In May, the European Commission (EC) adopted a legislative package aimed at strengthening and streamlining health and safety standards in the European agri-food chain, a €750 billion industry that is the second-largest economic sector in the EU. As the EC has put it, the measures introduce smarter rules for safer food, from farm to fork.

Lawmakers were already discussing plans to revamp the laws governing the agri-food chain when the horse meat scandal hit Europe earlier this year. It was in January that Irish food inspectors first revealed they had found the presence of horse DNA in frozen beef hamburger patties being sold in Ireland and Britain. Further investigations found that horse meat had made its way across Europe; one French supplier was alleged to have sold horse meat labeled as beef to 28 companies in 13 countries. The findings led to widespread meat testing by EU countries, which ultimately found the presence of horse DNA in 4.66 percent of the samples. In a few cases, what was almost 100 percent horse meat was being passed off as other more expensive proteins.

The scandal led to a crisis of consumer confidence in the food industry and highlighted weaknesses in oversight of the EU food chain. The EC conceded that the incident had demonstrated the importance of proper controls and dissuasive sanctions and had eroded public trust in the government.

While the horse meat episode chiefly introduced concerns over fraudulent labeling, not food safety, it made the EC's May proposal particularly relevant.

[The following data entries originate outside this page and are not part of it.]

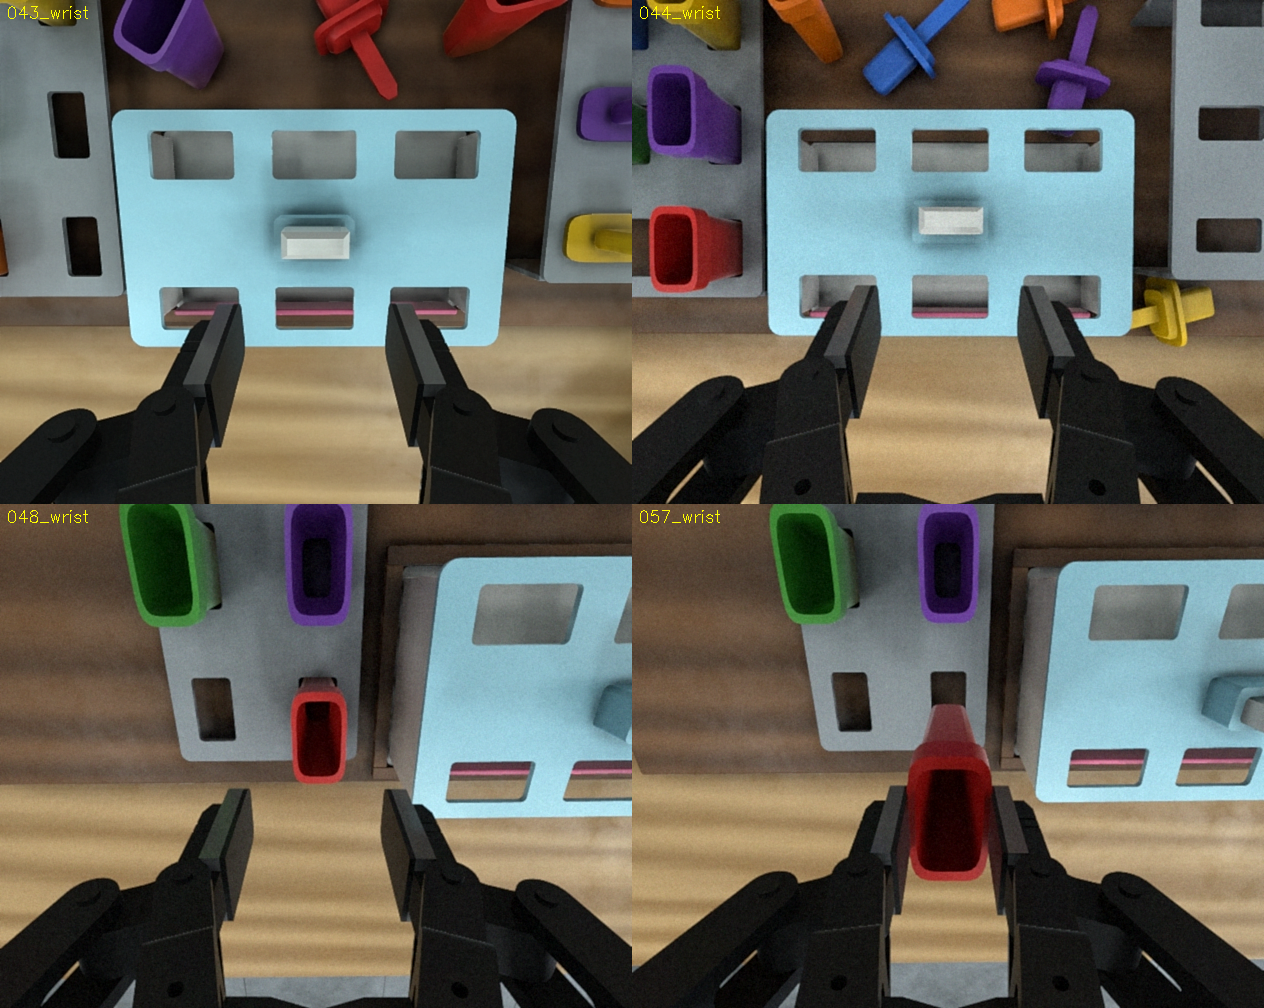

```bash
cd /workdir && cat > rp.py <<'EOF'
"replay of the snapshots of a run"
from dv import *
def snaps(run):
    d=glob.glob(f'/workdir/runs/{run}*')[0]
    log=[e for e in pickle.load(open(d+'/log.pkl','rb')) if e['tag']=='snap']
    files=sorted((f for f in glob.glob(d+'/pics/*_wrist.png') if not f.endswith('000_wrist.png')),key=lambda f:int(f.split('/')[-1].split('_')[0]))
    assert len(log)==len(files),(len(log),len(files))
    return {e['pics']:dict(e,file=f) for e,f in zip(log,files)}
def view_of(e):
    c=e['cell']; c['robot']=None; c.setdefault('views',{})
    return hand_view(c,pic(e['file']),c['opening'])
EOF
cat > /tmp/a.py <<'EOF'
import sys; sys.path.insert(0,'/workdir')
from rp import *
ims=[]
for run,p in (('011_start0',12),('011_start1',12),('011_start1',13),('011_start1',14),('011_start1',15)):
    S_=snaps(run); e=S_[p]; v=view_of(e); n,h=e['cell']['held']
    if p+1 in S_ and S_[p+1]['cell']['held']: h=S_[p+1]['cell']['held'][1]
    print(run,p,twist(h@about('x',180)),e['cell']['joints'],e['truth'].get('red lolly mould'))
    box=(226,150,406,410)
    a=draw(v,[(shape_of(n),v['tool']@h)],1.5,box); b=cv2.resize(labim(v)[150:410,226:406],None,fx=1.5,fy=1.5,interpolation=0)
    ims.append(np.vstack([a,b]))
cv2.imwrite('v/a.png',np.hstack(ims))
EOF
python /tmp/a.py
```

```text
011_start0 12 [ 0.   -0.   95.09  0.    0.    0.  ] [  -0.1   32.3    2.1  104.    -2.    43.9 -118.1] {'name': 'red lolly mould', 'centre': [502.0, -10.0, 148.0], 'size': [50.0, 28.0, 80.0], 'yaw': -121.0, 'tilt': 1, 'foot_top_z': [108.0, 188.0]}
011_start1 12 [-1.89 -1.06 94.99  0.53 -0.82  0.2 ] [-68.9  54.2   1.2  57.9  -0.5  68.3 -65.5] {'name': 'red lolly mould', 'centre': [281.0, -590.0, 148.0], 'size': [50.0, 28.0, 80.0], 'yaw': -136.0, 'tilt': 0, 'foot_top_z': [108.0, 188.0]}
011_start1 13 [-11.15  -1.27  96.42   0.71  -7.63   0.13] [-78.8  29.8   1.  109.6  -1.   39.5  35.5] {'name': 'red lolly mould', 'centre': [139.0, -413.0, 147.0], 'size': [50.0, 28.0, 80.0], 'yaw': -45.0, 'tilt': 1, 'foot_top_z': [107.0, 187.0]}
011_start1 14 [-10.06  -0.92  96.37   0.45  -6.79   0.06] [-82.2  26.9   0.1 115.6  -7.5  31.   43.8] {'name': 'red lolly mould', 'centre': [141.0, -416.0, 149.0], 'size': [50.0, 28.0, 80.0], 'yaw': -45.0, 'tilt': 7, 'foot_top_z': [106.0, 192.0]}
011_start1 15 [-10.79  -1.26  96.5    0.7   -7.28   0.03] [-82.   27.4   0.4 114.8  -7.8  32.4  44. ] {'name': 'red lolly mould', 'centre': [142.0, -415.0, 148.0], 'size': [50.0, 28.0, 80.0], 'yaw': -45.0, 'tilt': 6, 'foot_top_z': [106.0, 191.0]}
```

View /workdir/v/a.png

“Europe has the highest food safety standards in the world. However, the recent horse meat scandal has shown that there is room for improvement, even if no health risk emerged,” Health and Consumer Commissioner Tonio Borg said in a statement announcing the new legislative proposal. “Today's package of reforms comes at an opportune moment as it shows that the system can respond to challenges; it also takes on board some of the lessons learned.”

Major Reorganization

Comprising hundreds of pages of proposed measures, the package is a major reinvention of agri-food safety governance in the EU. It streamlines nearly 70 pieces of legislation into five. All five are regulations, which means their provisions will be enforceable across the EU. They replace numerous directives, which require member states to adapt their own laws to achieve the EU's stated goals.

The main criticism of the current system is that it incorporates different approaches toward the controls of food, feed animals and plants. For companies in the agri-food sector, implementing the rules was complex, says Raymond O'Rourke, a food regulatory expert in Dublin and a member of the European Food Safety Authority's management board.

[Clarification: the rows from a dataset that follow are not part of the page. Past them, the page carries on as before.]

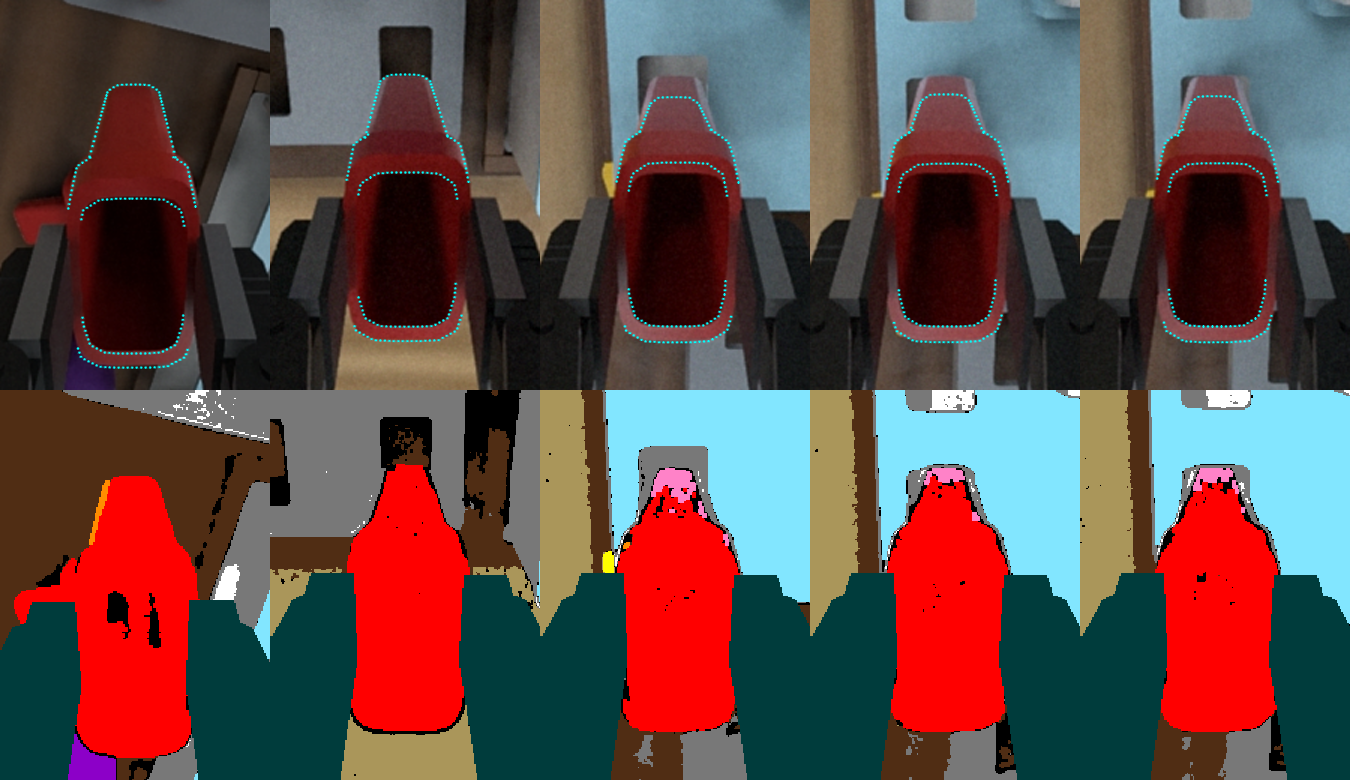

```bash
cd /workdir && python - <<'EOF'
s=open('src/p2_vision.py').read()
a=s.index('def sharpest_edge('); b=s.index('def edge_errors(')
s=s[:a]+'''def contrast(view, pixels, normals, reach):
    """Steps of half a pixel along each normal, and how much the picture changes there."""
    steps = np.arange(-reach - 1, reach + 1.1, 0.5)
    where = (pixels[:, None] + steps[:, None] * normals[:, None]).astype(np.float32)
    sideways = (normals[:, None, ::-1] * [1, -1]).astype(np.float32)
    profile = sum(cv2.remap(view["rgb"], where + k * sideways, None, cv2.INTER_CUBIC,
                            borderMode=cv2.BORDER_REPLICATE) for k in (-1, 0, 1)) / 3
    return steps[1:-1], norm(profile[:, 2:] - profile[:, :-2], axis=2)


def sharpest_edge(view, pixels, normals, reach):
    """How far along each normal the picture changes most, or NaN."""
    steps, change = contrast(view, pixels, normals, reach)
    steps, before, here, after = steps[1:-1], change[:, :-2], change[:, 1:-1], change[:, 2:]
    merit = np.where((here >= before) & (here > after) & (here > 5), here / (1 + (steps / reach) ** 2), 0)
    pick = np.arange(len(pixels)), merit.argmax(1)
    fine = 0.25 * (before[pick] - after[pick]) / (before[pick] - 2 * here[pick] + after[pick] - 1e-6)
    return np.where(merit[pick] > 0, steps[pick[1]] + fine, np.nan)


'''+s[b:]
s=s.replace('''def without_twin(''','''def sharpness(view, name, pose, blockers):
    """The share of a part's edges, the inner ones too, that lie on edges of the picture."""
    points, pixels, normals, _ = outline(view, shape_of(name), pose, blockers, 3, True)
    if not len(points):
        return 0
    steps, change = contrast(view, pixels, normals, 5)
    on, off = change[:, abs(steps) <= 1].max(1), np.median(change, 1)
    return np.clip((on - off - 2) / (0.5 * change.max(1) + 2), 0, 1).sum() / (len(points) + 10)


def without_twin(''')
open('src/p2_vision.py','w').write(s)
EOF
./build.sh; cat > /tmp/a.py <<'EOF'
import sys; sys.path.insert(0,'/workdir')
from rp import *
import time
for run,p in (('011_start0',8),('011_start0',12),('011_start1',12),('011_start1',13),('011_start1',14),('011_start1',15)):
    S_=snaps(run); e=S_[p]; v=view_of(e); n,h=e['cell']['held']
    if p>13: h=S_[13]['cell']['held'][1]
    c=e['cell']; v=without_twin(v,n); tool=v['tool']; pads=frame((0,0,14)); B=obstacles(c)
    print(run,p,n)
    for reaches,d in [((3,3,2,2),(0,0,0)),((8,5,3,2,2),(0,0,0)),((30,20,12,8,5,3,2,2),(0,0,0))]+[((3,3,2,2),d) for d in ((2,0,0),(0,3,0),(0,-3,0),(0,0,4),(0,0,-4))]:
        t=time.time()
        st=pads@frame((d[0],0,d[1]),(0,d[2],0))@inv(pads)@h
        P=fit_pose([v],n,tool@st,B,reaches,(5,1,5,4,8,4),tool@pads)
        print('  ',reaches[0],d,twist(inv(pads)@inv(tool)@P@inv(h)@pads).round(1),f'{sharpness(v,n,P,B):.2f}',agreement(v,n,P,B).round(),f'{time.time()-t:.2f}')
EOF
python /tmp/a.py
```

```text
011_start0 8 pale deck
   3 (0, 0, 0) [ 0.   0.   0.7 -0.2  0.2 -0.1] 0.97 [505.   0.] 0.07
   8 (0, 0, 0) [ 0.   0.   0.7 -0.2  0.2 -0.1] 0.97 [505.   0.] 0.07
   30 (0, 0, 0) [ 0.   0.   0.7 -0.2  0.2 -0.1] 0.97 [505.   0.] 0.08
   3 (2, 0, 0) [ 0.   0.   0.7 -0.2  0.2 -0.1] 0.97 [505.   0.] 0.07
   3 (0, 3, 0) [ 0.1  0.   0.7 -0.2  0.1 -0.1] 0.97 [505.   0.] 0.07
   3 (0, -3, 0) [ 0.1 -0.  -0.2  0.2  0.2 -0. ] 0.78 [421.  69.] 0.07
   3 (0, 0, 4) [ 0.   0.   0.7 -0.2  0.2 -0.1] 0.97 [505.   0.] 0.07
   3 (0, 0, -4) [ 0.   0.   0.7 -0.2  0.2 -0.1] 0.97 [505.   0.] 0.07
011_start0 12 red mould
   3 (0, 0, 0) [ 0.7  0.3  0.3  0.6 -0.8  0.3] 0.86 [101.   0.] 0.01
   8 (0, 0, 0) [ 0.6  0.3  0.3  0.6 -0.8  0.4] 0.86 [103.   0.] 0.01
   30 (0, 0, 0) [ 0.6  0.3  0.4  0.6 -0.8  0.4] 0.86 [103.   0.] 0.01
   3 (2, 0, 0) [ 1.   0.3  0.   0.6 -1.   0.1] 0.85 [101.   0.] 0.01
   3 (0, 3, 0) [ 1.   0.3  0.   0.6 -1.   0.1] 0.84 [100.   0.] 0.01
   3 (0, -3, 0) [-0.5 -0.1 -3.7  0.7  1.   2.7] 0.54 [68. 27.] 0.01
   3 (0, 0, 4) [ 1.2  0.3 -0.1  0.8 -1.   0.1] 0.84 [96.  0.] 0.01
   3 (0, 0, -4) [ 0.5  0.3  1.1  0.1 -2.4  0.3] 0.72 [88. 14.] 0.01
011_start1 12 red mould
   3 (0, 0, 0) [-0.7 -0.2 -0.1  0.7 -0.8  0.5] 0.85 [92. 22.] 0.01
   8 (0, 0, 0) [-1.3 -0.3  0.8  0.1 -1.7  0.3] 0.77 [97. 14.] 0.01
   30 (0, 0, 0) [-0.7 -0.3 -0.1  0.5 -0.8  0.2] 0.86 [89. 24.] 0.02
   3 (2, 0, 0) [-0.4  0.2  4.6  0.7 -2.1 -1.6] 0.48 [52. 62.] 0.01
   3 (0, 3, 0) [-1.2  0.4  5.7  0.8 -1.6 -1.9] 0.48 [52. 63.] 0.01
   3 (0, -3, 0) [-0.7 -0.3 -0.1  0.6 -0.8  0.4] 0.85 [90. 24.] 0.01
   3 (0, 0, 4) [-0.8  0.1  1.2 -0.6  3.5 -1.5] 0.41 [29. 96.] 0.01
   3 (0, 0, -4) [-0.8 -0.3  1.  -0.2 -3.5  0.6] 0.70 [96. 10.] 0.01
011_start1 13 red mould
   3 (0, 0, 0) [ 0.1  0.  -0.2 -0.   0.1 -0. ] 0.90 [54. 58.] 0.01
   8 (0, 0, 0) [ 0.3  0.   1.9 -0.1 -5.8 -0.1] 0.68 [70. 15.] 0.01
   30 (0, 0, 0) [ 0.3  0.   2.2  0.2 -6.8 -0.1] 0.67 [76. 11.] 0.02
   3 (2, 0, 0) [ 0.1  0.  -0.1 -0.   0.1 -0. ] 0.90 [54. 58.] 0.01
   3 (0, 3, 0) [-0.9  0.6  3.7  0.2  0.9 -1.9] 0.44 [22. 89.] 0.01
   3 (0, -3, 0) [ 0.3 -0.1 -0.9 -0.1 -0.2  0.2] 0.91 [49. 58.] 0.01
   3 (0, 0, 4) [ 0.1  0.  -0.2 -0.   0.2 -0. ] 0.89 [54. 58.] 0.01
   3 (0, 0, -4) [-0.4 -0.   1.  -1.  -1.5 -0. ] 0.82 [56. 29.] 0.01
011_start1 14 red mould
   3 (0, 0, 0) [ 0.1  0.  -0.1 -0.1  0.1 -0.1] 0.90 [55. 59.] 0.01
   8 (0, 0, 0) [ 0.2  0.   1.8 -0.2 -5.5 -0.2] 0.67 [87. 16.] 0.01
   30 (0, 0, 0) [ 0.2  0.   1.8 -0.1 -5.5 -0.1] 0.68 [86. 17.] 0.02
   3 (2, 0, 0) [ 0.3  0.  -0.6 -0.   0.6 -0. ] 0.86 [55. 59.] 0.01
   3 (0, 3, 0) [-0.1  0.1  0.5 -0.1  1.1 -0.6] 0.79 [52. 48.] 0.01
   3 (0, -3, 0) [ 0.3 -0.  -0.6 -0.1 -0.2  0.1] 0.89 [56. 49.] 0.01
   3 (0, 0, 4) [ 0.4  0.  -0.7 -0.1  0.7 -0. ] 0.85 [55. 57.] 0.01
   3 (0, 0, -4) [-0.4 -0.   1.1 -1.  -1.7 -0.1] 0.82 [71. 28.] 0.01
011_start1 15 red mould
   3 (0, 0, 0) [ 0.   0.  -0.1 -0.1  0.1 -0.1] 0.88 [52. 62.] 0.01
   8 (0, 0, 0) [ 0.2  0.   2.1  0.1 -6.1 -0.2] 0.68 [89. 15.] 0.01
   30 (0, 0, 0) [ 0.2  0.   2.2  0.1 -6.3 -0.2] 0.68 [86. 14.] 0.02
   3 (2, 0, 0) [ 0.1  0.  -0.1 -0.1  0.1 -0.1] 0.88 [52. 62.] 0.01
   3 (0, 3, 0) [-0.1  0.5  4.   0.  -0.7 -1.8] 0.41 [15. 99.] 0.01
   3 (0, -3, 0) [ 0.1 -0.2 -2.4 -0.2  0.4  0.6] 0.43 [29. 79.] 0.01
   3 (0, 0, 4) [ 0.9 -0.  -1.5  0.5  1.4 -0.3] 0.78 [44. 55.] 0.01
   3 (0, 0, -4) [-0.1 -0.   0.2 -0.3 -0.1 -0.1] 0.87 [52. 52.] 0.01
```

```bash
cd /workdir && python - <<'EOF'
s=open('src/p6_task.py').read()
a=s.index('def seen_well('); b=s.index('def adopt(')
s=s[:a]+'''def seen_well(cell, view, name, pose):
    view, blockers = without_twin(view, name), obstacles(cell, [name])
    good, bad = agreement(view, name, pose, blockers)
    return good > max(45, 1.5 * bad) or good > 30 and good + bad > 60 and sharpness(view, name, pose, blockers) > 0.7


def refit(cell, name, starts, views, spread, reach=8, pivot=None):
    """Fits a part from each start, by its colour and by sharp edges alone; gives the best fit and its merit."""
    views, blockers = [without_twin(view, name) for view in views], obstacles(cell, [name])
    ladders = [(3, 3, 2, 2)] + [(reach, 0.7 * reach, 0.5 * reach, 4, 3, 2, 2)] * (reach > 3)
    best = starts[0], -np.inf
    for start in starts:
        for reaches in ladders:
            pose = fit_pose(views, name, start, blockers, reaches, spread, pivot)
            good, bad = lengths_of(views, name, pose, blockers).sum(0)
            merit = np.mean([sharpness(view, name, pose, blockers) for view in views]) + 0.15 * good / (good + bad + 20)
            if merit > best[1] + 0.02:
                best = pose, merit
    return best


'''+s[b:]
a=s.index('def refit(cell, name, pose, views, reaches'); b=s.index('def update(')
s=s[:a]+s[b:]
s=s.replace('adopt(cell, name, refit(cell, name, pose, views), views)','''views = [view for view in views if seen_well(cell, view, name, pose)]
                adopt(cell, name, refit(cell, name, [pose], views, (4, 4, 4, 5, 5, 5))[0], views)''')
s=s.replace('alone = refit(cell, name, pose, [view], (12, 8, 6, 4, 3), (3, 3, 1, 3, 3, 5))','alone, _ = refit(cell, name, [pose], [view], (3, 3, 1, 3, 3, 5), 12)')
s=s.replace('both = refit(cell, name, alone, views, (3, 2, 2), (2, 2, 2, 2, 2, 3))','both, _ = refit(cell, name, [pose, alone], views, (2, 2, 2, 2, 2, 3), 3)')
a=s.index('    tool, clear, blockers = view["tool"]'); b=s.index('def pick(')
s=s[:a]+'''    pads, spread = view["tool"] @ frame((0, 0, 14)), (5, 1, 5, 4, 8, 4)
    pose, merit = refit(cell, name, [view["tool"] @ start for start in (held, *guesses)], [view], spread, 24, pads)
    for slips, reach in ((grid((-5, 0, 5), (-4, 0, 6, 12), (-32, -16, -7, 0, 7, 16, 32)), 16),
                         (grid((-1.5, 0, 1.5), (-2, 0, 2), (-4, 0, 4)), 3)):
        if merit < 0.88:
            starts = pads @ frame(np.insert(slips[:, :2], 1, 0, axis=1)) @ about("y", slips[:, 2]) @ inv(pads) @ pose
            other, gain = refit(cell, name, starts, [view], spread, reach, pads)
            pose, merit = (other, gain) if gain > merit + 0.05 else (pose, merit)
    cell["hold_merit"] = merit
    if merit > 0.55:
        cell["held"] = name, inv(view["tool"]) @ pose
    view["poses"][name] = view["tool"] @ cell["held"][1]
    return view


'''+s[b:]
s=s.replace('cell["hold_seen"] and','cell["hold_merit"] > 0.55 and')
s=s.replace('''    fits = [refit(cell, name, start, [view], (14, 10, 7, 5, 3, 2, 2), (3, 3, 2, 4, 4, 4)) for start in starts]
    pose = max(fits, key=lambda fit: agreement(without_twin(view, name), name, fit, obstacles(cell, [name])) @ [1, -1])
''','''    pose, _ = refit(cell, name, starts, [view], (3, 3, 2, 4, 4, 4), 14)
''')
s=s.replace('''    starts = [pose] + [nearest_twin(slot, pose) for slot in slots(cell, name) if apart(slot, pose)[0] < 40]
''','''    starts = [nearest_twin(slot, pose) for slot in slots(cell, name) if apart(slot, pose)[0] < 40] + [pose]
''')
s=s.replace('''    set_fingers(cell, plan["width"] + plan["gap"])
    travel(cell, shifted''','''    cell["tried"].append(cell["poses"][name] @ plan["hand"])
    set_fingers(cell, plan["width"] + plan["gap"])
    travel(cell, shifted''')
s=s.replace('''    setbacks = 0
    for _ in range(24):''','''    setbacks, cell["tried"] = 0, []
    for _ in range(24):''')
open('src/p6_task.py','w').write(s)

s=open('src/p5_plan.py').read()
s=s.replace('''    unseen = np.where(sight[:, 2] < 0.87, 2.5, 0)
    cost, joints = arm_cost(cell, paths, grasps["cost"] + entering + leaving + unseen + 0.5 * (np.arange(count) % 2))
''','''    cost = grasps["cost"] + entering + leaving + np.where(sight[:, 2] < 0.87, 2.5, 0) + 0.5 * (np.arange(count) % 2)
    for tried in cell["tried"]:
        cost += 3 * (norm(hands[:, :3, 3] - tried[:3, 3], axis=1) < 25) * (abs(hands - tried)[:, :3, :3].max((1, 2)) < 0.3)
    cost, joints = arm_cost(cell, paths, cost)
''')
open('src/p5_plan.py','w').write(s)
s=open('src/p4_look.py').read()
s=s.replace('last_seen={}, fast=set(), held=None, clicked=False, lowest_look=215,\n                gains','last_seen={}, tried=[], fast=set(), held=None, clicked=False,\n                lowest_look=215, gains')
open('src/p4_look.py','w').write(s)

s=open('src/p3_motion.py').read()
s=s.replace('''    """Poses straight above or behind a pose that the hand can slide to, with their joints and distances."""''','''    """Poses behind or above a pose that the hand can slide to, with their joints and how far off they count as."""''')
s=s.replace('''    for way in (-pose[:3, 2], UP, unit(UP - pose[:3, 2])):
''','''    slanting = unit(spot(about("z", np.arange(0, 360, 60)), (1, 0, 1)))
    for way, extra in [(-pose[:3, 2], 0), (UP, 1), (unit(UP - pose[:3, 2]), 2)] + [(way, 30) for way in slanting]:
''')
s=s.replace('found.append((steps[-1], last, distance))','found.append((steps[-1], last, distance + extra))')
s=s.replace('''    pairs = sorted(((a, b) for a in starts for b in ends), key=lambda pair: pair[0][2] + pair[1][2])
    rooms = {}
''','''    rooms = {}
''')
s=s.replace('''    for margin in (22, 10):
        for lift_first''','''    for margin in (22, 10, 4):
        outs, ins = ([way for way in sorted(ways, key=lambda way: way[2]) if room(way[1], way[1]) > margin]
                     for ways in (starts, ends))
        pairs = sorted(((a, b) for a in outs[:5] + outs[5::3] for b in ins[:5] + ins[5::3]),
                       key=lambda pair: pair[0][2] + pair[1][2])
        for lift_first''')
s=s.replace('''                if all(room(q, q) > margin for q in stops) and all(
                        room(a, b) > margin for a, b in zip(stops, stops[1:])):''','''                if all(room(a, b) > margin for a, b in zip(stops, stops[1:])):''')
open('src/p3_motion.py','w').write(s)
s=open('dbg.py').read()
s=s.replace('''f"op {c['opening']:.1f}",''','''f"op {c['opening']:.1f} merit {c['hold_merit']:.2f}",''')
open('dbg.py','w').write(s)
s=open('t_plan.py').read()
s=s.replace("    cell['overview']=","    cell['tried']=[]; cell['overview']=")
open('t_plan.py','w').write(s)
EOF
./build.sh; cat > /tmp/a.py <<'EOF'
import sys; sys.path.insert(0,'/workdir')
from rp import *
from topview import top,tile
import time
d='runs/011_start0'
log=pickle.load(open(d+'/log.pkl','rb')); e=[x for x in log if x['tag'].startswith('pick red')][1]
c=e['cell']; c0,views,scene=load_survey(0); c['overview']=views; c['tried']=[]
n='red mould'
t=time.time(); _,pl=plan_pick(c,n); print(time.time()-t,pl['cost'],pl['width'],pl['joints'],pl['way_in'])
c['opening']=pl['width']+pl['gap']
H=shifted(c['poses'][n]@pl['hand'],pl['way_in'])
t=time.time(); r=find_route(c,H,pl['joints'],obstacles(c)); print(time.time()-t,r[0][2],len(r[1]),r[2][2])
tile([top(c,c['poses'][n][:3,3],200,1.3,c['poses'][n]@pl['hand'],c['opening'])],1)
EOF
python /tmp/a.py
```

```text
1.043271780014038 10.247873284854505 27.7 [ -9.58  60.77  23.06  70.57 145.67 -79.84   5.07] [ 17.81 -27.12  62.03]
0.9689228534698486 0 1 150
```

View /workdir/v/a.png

“The General Food Law [in 2002] and the Official Food and Feed Controls Regulation [in 2005] have brought about some overall coherence; this has, however, only been achieved by adding an additional layer of legislation,” O'Rourke says. “So this package aims to streamline things.”

Huge and Small

The new regulations have been significantly simplified and will now be constant across the EU, which the Commission says will reduce administrative burden, protect consumers and benefit businesses.

Three of the regulations apply to specific sectors along the food chain. They introduce enhanced risk-based standards and more efficiency and flexibility in the areas of animal health, plant health and plant reproductive material, including seeds. The other two address official controls and funding priorities in enforcing the new legislation

It is a thorough reorganization, but Brussels-based lawyer Jean Savigny says that the changes are simultaneously huge and small.

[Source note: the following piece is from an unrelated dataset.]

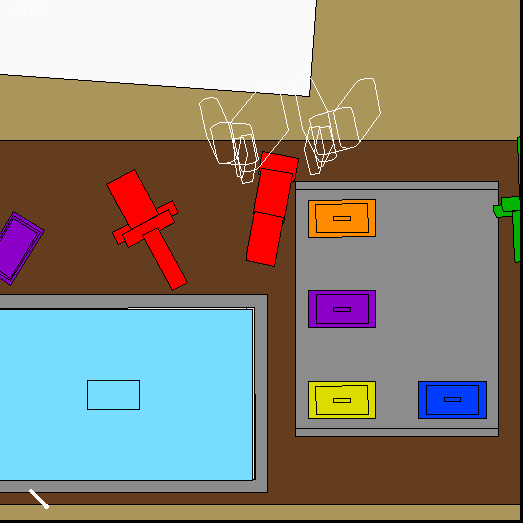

“They're trying to streamline in these five areas, but there is not much change in the substance of the food laws except probably in the area of official controls,” says Savigny, a partner at Keller and Heckman.

Controversial Controls

The official controls regulation would introduce stronger and more transparent enforcement measures such as unannounced inspections and testing directed at combating food fraud. It also allows for the results of such inspections to be made public, strengthens cooperation between member states and creates a common framework for border import controls—measures clearly relevant to the horse meat scandal. The regulation would impose “sufficiently dissuasive” financial penalties and the application of criminal and/or administrative penalties on operators that fail to comply.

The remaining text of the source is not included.